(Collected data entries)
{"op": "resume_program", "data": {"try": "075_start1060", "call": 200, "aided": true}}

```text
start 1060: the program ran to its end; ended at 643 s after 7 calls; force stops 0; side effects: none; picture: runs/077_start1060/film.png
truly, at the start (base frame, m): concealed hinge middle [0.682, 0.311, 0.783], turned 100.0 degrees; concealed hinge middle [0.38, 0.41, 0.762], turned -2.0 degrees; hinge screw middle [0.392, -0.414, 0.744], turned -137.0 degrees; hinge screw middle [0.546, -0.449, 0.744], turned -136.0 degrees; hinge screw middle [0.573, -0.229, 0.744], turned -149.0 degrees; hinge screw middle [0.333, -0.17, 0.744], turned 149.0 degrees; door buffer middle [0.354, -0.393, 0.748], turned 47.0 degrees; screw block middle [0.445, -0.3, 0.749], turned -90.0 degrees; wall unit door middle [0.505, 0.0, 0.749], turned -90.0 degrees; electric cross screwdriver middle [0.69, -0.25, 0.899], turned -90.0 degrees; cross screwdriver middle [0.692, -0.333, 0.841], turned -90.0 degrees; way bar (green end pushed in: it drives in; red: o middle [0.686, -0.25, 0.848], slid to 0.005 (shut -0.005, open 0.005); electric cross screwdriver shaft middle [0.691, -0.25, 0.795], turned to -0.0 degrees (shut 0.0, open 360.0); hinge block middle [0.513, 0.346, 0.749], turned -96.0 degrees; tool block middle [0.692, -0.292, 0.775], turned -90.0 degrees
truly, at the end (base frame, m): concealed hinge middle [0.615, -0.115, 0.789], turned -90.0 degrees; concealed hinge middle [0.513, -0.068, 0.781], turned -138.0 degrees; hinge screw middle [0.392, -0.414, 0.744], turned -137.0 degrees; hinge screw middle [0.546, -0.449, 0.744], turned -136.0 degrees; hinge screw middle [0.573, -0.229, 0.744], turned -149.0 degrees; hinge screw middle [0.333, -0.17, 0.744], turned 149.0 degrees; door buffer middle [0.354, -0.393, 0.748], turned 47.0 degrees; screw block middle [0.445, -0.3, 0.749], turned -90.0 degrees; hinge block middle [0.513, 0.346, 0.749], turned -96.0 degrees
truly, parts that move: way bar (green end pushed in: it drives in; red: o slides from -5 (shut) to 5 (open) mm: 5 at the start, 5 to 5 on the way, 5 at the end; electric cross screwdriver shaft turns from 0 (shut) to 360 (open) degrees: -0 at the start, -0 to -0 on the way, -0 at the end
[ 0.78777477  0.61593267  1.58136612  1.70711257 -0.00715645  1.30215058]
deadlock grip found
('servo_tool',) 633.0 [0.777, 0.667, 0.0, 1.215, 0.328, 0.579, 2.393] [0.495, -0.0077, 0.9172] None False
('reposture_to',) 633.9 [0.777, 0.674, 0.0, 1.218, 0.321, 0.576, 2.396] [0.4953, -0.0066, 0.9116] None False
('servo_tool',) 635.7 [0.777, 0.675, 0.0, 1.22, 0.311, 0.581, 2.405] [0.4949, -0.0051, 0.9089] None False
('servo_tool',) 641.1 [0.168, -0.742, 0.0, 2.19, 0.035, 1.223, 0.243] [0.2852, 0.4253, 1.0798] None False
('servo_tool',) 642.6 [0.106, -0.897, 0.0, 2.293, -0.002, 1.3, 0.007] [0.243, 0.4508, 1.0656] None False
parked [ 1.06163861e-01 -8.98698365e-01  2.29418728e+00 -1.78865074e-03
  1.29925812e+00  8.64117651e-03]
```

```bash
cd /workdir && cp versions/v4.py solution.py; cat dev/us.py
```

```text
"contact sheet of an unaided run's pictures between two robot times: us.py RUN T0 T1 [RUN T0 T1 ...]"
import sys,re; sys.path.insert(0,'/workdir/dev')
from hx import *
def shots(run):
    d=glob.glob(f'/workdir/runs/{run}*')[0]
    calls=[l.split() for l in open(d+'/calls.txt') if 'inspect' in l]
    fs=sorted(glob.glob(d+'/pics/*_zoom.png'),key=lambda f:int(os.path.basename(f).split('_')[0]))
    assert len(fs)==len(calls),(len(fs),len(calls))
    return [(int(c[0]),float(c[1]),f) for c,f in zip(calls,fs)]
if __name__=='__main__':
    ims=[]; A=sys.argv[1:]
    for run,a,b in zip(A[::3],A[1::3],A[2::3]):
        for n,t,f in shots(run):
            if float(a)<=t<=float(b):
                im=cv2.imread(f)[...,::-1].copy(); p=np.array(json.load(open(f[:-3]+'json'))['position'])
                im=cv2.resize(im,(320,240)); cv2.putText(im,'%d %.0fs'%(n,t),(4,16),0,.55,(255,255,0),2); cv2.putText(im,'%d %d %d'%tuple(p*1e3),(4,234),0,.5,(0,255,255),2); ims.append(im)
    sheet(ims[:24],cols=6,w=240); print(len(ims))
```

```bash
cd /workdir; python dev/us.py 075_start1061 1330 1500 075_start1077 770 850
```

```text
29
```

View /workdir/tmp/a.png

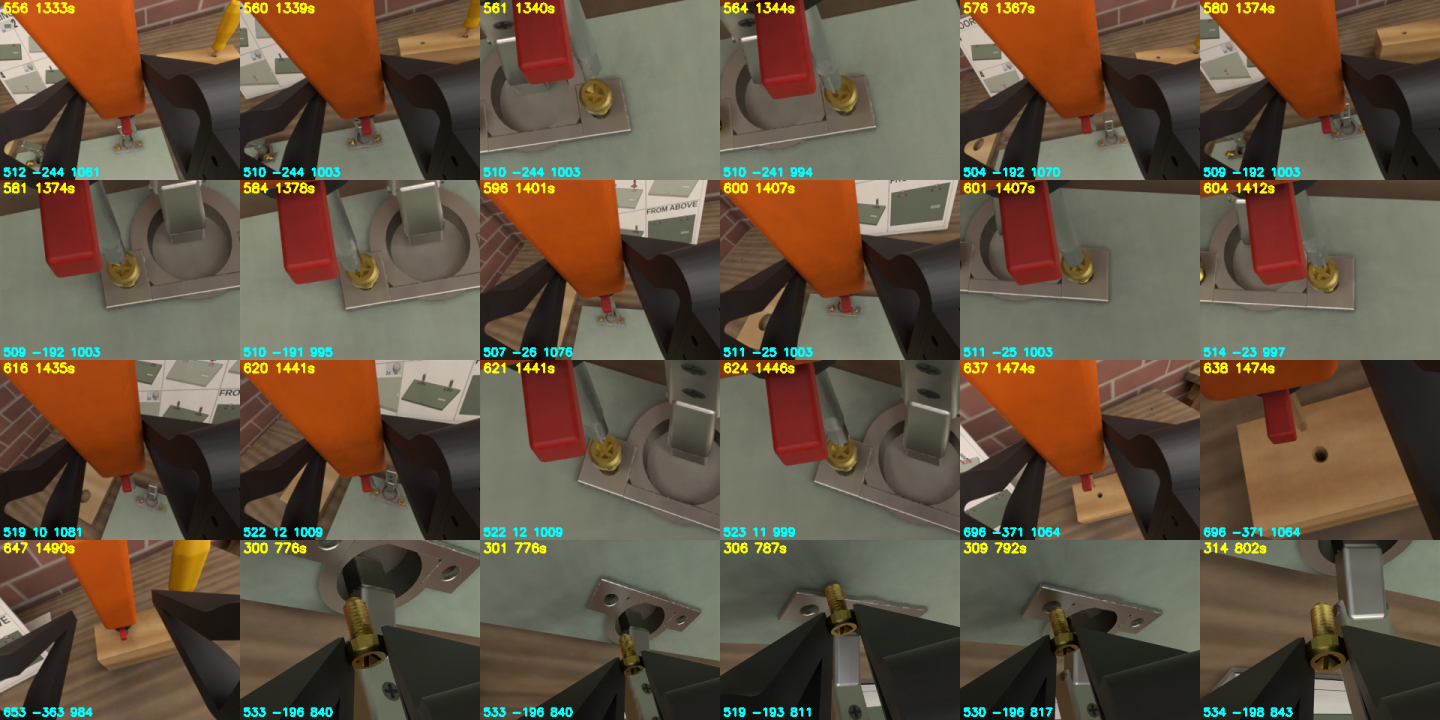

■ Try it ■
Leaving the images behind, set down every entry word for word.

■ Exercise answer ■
{"op": "resume_program", "data": {"try": "075_start1060", "call": 200, "aided": true}}

```text
start 1060: the program ran to its end; ended at 643 s after 7 calls; force stops 0; side effects: none; picture: runs/077_start1060/film.png
truly, at the start (base frame, m): concealed hinge middle [0.682, 0.311, 0.783], turned 100.0 degrees; concealed hinge middle [0.38, 0.41, 0.762], turned -2.0 degrees; hinge screw middle [0.392, -0.414, 0.744], turned -137.0 degrees; hinge screw middle [0.546, -0.449, 0.744], turned -136.0 degrees; hinge screw middle [0.573, -0.229, 0.744], turned -149.0 degrees; hinge screw middle [0.333, -0.17, 0.744], turned 149.0 degrees; door buffer middle [0.354, -0.393, 0.748], turned 47.0 degrees; screw block middle [0.445, -0.3, 0.749], turned -90.0 degrees; wall unit door middle [0.505, 0.0, 0.749], turned -90.0 degrees; electric cross screwdriver middle [0.69, -0.25, 0.899], turned -90.0 degrees; cross screwdriver middle [0.692, -0.333, 0.841], turned -90.0 degrees; way bar (green end pushed in: it drives in; red: o middle [0.686, -0.25, 0.848], slid to 0.005 (shut -0.005, open 0.005); electric cross screwdriver shaft middle [0.691, -0.25, 0.795], turned to -0.0 degrees (shut 0.0, open 360.0); hinge block middle [0.513, 0.346, 0.749], turned -96.0 degrees; tool block middle [0.692, -0.292, 0.775], turned -90.0 degrees
truly, at the end (base frame, m): concealed hinge middle [0.615, -0.115, 0.789], turned -90.0 degrees; concealed hinge middle [0.513, -0.068, 0.781], turned -138.0 degrees; hinge screw middle [0.392, -0.414, 0.744], turned -137.0 degrees; hinge screw middle [0.546, -0.449, 0.744], turned -136.0 degrees; hinge screw middle [0.573, -0.229, 0.744], turned -149.0 degrees; hinge screw middle [0.333, -0.17, 0.744], turned 149.0 degrees; door buffer middle [0.354, -0.393, 0.748], turned 47.0 degrees; screw block middle [0.445, -0.3, 0.749], turned -90.0 degrees; hinge block middle [0.513, 0.346, 0.749], turned -96.0 degrees
truly, parts that move: way bar (green end pushed in: it drives in; red: o slides from -5 (shut) to 5 (open) mm: 5 at the start, 5 to 5 on the way, 5 at the end; electric cross screwdriver shaft turns from 0 (shut) to 360 (open) degrees: -0 at the start, -0 to -0 on the way, -0 at the end
[ 0.78777477  0.61593267  1.58136612  1.70711257 -0.00715645  1.30215058]
deadlock grip found
('servo_tool',) 633.0 [0.777, 0.667, 0.0, 1.215, 0.328, 0.579, 2.393] [0.495, -0.0077, 0.9172] None False
('reposture_to',) 633.9 [0.777, 0.674, 0.0, 1.218, 0.321, 0.576, 2.396] [0.4953, -0.0066, 0.9116] None False
('servo_tool',) 635.7 [0.777, 0.675, 0.0, 1.22, 0.311, 0.581, 2.405] [0.4949, -0.0051, 0.9089] None False
('servo_tool',) 641.1 [0.168, -0.742, 0.0, 2.19, 0.035, 1.223, 0.243] [0.2852, 0.4253, 1.0798] None False
('servo_tool',) 642.6 [0.106, -0.897, 0.0, 2.293, -0.002, 1.3, 0.007] [0.243, 0.4508, 1.0656] None False
parked [ 1.06163861e-01 -8.98698365e-01  2.29418728e+00 -1.78865074e-03
  1.29925812e+00  8.64117651e-03]
```

```bash
cd /workdir && cp versions/v4.py solution.py; cat dev/us.py
```

```text
"contact sheet of an unaided run's pictures between two robot times: us.py RUN T0 T1 [RUN T0 T1 ...]"
import sys,re; sys.path.insert(0,'/workdir/dev')
from hx import *
def shots(run):
    d=glob.glob(f'/workdir/runs/{run}*')[0]
    calls=[l.split() for l in open(d+'/calls.txt') if 'inspect' in l]
    fs=sorted(glob.glob(d+'/pics/*_zoom.png'),key=lambda f:int(os.path.basename(f).split('_')[0]))
    assert len(fs)==len(calls),(len(fs),len(calls))
    return [(int(c[0]),float(c[1]),f) for c,f in zip(calls,fs)]
if __name__=='__main__':
    ims=[]; A=sys.argv[1:]
    for run,a,b in zip(A[::3],A[1::3],A[2::3]):
        for n,t,f in shots(run):
            if float(a)<=t<=float(b):
                im=cv2.imread(f)[...,::-1].copy(); p=np.array(json.load(open(f[:-3]+'json'))['position'])
                im=cv2.resize(im,(320,240)); cv2.putText(im,'%d %.0fs'%(n,t),(4,16),0,.55,(255,255,0),2); cv2.putText(im,'%d %d %d'%tuple(p*1e3),(4,234),0,.5,(0,255,255),2); ims.append(im)
    sheet(ims[:24],cols=6,w=240); print(len(ims))
```

```bash
cd /workdir; python dev/us.py 075_start1061 1330 1500 075_start1077 770 850
```

```text
29
```

View /workdir/tmp/a.png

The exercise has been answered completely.